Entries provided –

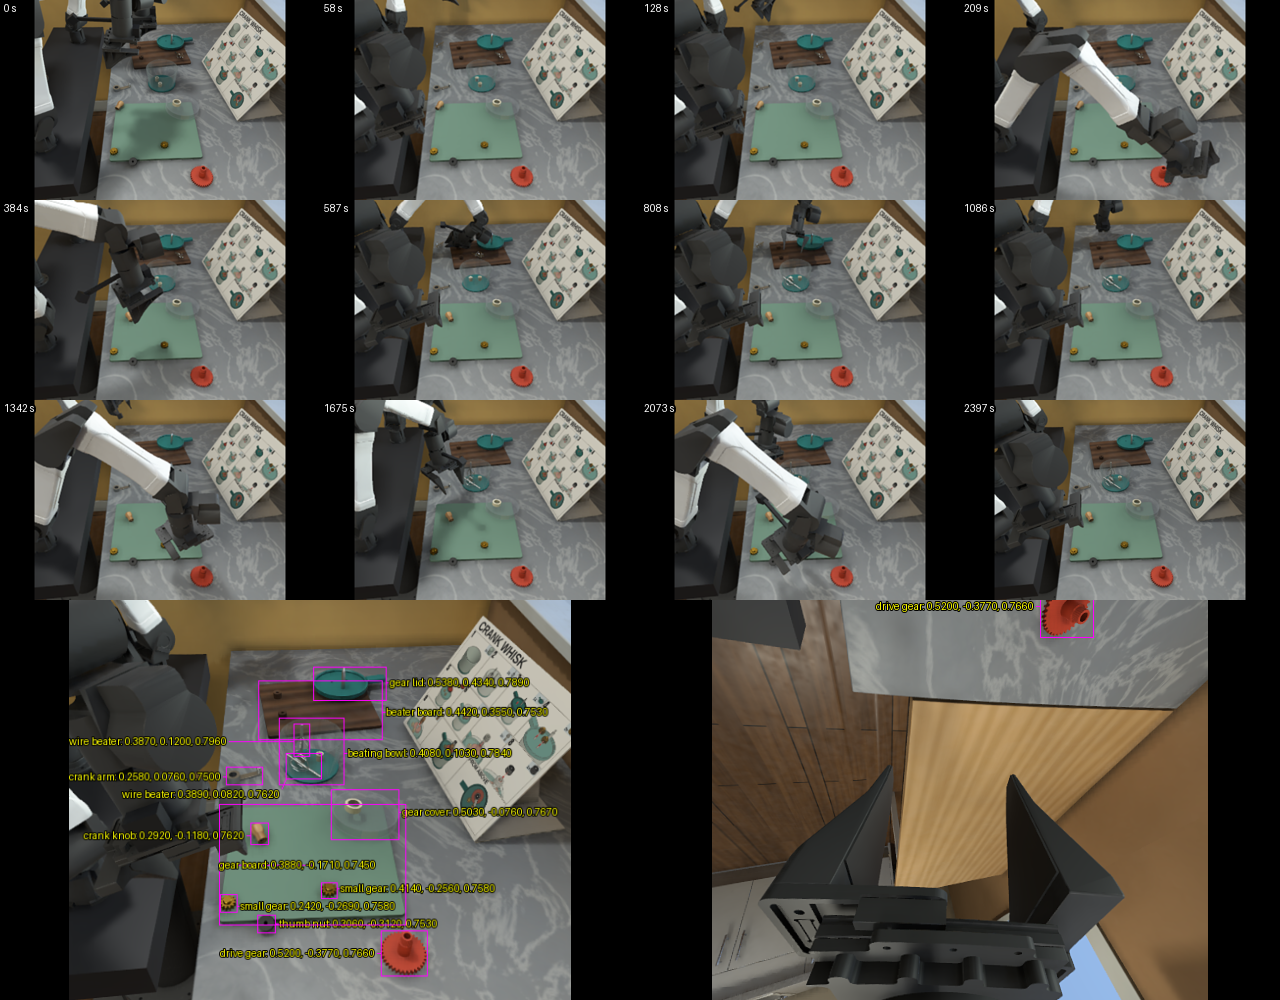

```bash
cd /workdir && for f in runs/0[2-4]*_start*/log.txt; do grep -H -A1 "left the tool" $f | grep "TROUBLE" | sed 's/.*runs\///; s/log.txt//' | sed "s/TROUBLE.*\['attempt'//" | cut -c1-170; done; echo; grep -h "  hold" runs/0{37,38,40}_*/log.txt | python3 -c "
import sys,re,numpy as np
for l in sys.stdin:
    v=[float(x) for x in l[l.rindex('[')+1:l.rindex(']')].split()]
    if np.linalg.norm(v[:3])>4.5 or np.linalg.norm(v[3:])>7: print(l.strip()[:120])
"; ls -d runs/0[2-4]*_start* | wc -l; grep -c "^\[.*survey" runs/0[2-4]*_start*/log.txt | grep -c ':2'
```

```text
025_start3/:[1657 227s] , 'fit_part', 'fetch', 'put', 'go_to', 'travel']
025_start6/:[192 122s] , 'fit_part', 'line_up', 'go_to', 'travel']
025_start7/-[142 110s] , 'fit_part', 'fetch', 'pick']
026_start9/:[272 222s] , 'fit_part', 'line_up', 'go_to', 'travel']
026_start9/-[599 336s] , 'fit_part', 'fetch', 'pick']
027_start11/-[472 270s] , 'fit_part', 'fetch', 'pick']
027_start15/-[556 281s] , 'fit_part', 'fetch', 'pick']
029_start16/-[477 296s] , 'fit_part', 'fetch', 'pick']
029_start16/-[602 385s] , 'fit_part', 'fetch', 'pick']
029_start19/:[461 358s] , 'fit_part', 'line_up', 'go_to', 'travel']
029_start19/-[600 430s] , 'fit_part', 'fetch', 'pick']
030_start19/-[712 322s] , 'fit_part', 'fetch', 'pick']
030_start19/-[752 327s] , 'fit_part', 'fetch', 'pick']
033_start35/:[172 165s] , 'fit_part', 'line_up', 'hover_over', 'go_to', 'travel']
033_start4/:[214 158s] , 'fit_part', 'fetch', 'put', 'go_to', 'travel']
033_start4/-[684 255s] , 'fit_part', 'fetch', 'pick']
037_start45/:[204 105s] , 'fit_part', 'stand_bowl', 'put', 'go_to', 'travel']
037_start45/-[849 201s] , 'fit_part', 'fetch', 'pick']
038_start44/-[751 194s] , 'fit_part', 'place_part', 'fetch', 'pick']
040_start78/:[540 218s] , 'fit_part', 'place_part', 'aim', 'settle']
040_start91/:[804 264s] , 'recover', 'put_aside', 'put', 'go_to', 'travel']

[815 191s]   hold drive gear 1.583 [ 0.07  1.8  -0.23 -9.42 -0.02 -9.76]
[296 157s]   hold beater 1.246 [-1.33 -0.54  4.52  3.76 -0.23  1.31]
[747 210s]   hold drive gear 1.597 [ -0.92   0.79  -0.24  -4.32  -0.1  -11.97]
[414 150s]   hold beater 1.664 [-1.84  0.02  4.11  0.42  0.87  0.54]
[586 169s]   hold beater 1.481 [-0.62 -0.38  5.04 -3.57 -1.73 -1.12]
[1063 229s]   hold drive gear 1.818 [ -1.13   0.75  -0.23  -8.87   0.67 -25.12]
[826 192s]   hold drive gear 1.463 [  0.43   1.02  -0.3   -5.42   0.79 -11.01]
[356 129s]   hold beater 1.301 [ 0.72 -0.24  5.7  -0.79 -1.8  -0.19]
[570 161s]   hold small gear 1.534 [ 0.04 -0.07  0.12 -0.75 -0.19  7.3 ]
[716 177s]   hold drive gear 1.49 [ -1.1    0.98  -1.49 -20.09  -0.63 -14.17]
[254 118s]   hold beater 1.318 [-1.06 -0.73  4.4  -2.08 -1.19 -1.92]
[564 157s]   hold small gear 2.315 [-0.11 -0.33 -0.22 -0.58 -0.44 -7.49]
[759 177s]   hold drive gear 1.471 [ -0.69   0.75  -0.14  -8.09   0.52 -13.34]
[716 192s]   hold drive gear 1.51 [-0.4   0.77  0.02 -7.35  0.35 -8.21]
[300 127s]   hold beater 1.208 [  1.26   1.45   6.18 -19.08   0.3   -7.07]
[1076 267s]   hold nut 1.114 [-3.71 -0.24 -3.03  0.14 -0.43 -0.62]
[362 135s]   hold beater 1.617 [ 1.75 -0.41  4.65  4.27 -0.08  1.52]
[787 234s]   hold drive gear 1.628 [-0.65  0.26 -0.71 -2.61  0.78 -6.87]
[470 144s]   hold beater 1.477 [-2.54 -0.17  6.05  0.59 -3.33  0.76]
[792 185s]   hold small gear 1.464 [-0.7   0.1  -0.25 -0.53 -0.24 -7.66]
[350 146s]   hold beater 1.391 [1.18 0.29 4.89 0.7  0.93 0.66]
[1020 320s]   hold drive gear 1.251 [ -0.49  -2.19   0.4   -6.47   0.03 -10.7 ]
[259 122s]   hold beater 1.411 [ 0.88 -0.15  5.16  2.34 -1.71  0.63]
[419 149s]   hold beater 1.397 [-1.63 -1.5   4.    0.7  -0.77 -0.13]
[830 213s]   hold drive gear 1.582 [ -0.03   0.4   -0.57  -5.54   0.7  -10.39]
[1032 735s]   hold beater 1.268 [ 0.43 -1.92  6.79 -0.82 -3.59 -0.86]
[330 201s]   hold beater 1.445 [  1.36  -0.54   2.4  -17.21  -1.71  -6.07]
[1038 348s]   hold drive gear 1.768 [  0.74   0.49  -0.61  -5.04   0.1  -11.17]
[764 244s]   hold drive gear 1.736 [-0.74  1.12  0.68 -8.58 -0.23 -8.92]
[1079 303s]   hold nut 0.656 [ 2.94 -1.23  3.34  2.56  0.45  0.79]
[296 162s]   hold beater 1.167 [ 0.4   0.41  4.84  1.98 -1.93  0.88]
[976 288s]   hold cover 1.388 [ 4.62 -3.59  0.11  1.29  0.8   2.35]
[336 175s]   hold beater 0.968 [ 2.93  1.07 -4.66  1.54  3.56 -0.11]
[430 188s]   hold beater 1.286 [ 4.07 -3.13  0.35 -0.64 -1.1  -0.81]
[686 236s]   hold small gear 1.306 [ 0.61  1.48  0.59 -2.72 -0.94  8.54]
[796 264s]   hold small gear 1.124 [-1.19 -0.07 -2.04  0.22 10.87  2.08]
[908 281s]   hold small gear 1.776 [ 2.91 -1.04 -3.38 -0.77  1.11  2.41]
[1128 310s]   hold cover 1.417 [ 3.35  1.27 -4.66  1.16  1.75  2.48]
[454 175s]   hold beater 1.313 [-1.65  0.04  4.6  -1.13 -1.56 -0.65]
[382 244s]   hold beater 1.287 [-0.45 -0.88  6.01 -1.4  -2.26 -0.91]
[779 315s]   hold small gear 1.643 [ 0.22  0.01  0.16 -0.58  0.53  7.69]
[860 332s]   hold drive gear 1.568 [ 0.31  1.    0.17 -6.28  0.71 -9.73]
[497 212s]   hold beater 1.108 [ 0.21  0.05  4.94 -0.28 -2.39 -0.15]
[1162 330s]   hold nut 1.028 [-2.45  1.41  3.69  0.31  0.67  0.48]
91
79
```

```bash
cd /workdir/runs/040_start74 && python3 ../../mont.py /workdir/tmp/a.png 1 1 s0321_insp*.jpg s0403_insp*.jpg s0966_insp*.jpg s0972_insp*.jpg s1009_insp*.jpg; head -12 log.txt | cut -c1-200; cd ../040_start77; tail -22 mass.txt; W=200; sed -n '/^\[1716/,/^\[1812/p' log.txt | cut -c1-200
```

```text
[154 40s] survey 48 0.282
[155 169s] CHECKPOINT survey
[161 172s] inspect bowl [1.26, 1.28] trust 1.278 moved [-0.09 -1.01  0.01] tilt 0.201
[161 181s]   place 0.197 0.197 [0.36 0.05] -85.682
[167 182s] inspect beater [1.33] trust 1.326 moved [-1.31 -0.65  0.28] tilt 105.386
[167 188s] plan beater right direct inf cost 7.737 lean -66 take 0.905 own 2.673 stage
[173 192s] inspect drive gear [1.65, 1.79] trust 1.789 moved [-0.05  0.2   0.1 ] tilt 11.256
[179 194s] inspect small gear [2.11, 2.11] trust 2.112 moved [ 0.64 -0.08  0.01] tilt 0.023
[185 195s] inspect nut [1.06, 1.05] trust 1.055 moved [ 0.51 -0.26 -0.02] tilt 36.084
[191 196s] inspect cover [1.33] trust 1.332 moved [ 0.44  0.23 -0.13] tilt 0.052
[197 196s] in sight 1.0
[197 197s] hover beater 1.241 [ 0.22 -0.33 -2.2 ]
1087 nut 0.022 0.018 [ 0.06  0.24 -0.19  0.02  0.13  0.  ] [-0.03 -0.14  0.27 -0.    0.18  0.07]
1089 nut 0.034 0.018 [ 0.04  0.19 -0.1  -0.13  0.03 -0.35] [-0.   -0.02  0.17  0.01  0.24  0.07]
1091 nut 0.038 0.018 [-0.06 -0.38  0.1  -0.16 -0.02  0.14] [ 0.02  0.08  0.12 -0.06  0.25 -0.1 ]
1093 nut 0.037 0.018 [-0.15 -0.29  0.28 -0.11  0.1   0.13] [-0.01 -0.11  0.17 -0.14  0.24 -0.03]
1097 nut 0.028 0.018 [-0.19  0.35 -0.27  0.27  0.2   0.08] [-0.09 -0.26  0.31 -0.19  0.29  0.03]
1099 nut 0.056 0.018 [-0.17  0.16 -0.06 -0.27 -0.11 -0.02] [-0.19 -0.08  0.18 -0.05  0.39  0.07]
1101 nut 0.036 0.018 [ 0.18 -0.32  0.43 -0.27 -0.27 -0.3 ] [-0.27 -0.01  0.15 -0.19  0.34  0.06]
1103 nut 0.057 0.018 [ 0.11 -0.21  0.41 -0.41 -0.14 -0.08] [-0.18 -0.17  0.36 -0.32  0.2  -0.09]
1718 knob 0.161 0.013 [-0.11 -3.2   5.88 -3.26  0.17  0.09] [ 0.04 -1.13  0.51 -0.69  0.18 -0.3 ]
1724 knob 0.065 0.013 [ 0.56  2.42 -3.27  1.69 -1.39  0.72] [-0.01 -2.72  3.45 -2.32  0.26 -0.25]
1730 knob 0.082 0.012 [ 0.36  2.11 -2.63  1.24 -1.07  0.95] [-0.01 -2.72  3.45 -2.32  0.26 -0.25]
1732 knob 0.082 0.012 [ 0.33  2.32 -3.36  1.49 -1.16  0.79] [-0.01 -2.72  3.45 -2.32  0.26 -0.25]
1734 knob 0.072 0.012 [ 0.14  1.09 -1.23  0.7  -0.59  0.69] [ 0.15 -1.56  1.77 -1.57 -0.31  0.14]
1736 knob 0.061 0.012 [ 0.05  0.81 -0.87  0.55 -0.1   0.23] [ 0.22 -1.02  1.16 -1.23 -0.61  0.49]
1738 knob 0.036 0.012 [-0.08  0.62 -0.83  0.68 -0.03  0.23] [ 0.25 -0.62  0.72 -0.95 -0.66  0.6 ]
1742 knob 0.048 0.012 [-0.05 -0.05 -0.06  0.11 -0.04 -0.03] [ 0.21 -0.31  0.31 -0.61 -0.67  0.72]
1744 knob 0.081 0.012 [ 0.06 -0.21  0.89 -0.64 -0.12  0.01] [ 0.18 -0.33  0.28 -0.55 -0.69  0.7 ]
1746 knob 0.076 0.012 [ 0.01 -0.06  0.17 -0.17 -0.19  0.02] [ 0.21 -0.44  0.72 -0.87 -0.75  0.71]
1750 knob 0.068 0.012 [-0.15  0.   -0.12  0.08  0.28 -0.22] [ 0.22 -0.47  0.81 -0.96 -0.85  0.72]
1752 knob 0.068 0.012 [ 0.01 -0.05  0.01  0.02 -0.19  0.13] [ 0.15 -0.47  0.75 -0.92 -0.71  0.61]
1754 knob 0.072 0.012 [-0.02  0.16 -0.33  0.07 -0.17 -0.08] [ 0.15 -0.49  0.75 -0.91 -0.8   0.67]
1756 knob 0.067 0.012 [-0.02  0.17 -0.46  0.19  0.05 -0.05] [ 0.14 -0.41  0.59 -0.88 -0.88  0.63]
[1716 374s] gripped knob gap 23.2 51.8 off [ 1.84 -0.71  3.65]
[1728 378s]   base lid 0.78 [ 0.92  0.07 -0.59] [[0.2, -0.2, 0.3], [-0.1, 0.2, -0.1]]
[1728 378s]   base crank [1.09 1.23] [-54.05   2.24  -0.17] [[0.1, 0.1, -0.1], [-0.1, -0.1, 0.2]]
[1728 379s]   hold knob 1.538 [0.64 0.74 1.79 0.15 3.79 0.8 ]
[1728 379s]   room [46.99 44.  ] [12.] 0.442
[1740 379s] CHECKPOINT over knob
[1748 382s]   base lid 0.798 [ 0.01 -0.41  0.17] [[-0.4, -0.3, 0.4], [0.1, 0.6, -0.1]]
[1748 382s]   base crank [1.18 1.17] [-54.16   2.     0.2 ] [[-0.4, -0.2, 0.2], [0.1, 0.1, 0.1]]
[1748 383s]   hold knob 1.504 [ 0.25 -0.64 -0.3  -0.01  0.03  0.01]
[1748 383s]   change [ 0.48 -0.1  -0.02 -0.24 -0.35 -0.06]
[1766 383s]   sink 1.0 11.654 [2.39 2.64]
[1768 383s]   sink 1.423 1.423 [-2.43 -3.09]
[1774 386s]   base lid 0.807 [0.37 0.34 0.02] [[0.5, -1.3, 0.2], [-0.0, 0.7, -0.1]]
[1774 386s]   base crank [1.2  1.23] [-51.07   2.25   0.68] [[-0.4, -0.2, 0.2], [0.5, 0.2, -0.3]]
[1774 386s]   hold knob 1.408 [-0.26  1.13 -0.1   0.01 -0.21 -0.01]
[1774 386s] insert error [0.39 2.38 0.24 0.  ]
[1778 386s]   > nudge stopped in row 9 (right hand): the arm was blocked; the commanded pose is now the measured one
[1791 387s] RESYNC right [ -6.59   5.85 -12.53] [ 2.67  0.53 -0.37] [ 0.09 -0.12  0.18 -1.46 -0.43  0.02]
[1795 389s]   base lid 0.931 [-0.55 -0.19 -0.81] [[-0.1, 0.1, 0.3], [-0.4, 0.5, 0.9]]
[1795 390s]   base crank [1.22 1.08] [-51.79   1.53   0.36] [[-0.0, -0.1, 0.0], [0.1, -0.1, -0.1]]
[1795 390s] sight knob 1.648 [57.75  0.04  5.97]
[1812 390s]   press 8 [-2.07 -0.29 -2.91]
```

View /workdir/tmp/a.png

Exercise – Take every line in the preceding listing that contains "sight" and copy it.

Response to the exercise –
[197 196s] in sight 1.0
[1795 390s] sight knob 1.648 [57.75  0.04  5.97]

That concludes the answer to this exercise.